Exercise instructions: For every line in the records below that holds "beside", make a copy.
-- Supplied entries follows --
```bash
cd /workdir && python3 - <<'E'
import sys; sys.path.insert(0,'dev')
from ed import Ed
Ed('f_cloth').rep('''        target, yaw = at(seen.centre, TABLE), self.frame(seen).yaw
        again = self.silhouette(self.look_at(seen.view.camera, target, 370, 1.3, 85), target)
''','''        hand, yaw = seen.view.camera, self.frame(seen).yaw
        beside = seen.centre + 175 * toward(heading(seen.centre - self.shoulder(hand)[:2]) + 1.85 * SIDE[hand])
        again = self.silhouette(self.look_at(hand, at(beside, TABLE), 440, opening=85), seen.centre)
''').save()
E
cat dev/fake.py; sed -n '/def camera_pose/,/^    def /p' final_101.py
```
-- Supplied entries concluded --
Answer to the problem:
        beside = seen.centre + 175 * toward(heading(seen.centre - self.shoulder(hand)[:2]) + 1.85 * SIDE[hand])
        again = self.silhouette(self.look_at(hand, at(beside, TABLE), 440, opening=85), seen.centre)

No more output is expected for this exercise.